Nun bräuchte es den vielbeschworenen offenen Diskurs. Dass unsere Gesellschaft dazu nicht fähig ist, zeigen die Reaktionen überdeutlich. Beim RBB hat bereits ein Rundfunkrat Konsequenzen für die Schauspieler gefordert und ein abgehalfterter Minister aus NRW stößt ins gleiche Horn. Eine größere Freude kann man der AfD nicht machen!

Und sollte es tatsächlich soweit kommen, dass Schauspieler keine Arbeit mehr bekommen, weil sie sich bei "allesdichtmachen" eingebracht haben, muss man sich in der Tat die Frage stellen, ob wir nicht doch auf eine Meinungsdiktatur zusteuern.

Wir hatten diese Debatte bereits bei Dieter Nuhr erlebt. Nuhr, der nach wie vor seinen Sendeplatz hat, musste seinerzeit nach seinem Kleinkunstvortrag wochenlang erklären, was er eigentlich gemeint habe mit seinen Pointen. J. J. Liefers eilt nun auch von Sender zu Sender und erklärt in Interviews, was der Sinn der Aktion war.

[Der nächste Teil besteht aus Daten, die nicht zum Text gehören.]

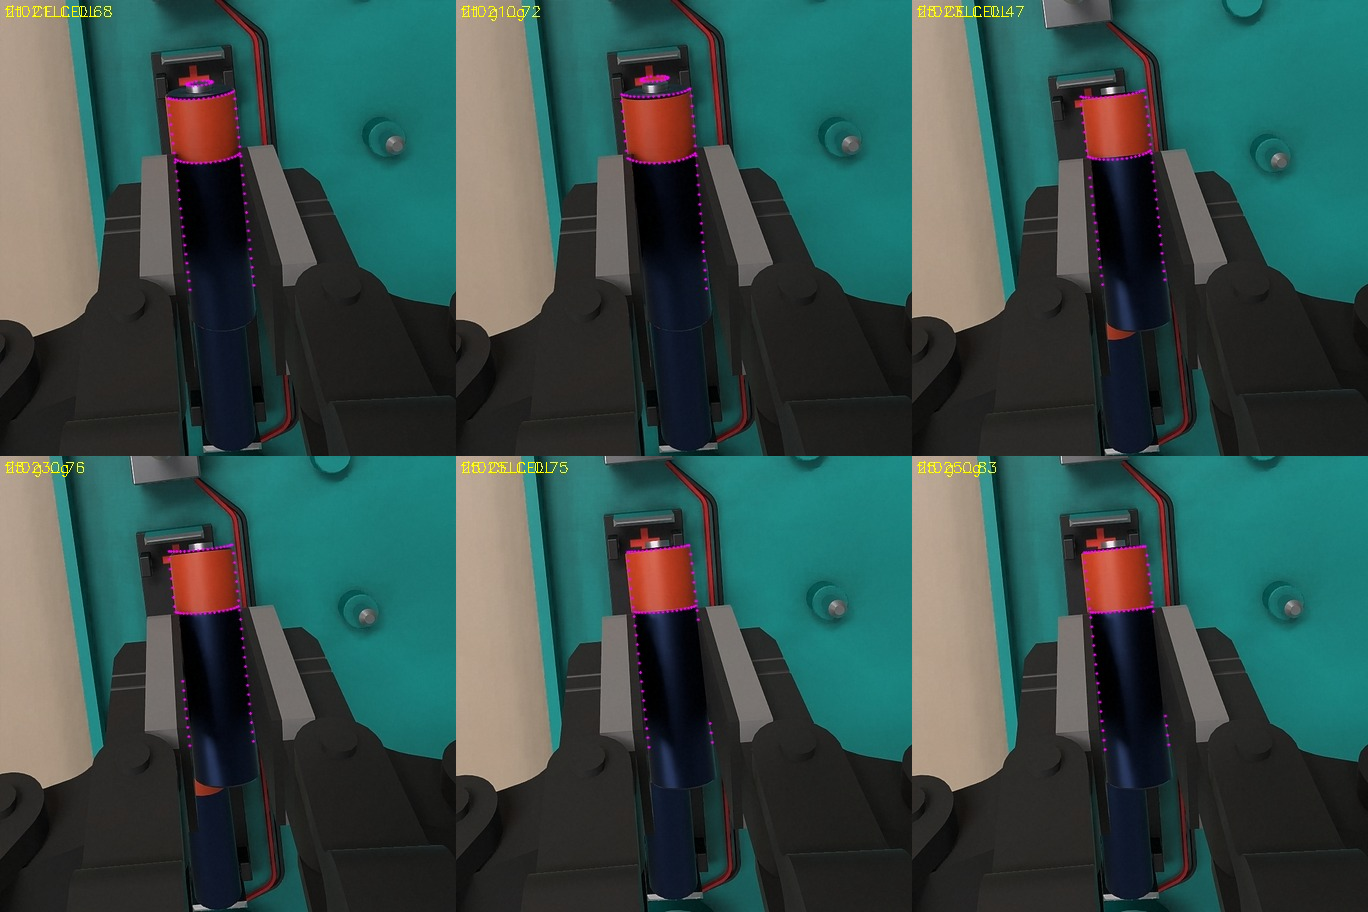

Wenn aber eine Satire nicht selbsterklärend auf einen halbwegs mit Hirnsubstanz ausgestatteten Menschen wirkt, dann taugt sie nichts. Punkt.

Kunst, die nichts taugt, gehört jedoch nicht verboten. So viel Freiheit müssen wir aushalten, dass wir schlecht gemachte Satiren oder Haltungen, die uns zuwiderlaufen, nicht verbieten, sondern links oder rechts liegen lassen. Nuhr, dessen kabarettistische Fähigkeiten ich als unterdurchschnittlich empfinde, schaue ich mir nicht an. Seine Abschaltung zu fordern, ist das Gutheißen von Zensur. Aber für den gemeinen Shitstormer ist es eben bequemer, einen in Klimafragen schlecht reflektierenden Kabarettisten den Stinkefinger zu zeigen, als sich beispielsweise bei Lobby-Control zu engagieren, die der Politik und den Energiekonzernen auf die Finger schaut. Das kostet nämlich Geld.

Mit selbstgerechten Repressionen oder blinden Hasstiraden auf gut gemeinte, aber mißlungene Kunststücke zu reagieren, ist leicht. Bei Menschen, die noch dafür zugänglich sind, könnte man auch versuchen, mit Gegenargumenten aufwarten. Die zunehmende Unfähigkeit dazu zeigt nur, wie unterbelichtet unsere Gesellschaft doch ist.